What you're seeing is perfectly normal behavior for what your son has experienced. My oldest daughter was 2 when she was placed with us and I was "mommy" #4 in a 4 month period. There were several things I did even at that age to help with transitions. I started out with going back to the gym and leaving her in day care next door for increasing periods of time. I always left her with "Mommy is right next door and this is when I will be back." Then it's important that you're not late and when I picked her up I made a point of saying "See Mommy's back. This Mommy will always come back." After the first few times, we made a little game of "What do you know about this Mommy?" "Mommy always comes back".

For longer periods, I would do a simple "calendar". For day care, it was a list of the days activities and we'd look at which activity was the last before I picked her up. On rare occasions, I needed to be gone for the weekend. I did a simple table on Word with a column for each day listing her usual activities and inserted when Mommy leaves and when Mommy comes back. It sat at her place at the dining table and she crossed off each activity during her meals.

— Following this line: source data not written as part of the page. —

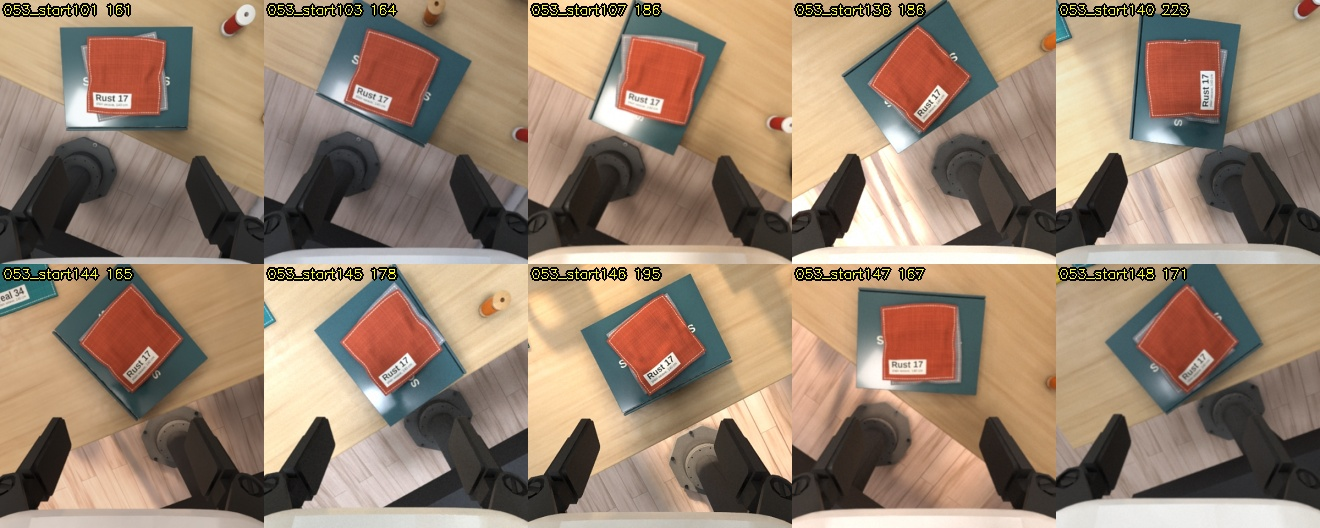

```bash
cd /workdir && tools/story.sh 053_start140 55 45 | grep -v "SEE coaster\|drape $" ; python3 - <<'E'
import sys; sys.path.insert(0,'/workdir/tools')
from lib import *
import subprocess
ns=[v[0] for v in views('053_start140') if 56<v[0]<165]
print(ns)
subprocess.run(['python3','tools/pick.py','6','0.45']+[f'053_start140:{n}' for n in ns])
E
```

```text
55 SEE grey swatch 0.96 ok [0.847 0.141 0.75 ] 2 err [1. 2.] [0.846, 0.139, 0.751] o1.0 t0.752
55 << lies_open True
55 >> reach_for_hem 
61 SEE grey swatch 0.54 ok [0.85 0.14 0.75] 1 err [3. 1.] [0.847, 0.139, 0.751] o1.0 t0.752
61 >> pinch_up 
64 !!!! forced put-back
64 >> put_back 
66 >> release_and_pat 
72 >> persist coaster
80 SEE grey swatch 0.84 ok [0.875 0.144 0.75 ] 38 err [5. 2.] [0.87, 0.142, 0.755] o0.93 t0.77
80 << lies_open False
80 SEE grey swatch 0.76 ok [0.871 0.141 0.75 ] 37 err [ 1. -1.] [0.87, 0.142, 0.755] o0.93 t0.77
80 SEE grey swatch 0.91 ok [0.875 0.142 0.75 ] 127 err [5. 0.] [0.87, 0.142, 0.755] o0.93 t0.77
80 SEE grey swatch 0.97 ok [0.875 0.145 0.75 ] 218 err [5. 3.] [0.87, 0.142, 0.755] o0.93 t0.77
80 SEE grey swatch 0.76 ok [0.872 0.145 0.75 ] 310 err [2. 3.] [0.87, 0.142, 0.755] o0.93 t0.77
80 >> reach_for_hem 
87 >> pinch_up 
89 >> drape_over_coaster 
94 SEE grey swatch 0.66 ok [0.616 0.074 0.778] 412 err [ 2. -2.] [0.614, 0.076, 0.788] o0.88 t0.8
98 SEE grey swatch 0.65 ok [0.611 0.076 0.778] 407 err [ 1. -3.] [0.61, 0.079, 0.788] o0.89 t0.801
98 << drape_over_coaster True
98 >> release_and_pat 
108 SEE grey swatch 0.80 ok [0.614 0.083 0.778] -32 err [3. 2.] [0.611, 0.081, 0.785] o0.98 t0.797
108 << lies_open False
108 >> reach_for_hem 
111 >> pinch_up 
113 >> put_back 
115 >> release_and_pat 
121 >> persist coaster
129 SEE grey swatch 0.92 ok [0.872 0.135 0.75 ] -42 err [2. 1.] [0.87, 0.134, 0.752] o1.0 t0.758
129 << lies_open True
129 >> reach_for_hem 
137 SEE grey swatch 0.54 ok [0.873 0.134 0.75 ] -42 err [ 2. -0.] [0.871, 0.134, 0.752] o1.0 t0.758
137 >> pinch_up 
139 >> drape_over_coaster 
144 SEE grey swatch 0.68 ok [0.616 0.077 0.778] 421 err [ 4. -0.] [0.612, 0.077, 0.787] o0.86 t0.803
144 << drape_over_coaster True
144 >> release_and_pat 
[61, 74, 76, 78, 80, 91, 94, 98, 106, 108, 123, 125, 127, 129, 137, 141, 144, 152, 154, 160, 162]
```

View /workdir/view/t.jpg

If the transition is still occurring (meaning he's still living with your parents), try transitioning by doing caregivng in each others' homes. I woulld go to the Foster mother's house in the morning, give her a bath, do her hair, get her dressed and take her to her morning activities. Sometimes we would take her for a weekend, but her foster mother would do the same activities at our house. It makes it easier to understand that the adults are all working together and he's not losing any of them. Look at discipline as well. All three caregivers (incl. daycare) should be on the same page with rules governing behavior. Are your parents more lenient with him? If so, the stress may be coming from the lack of set limits. Children need to know exactly where the limits are during transitions.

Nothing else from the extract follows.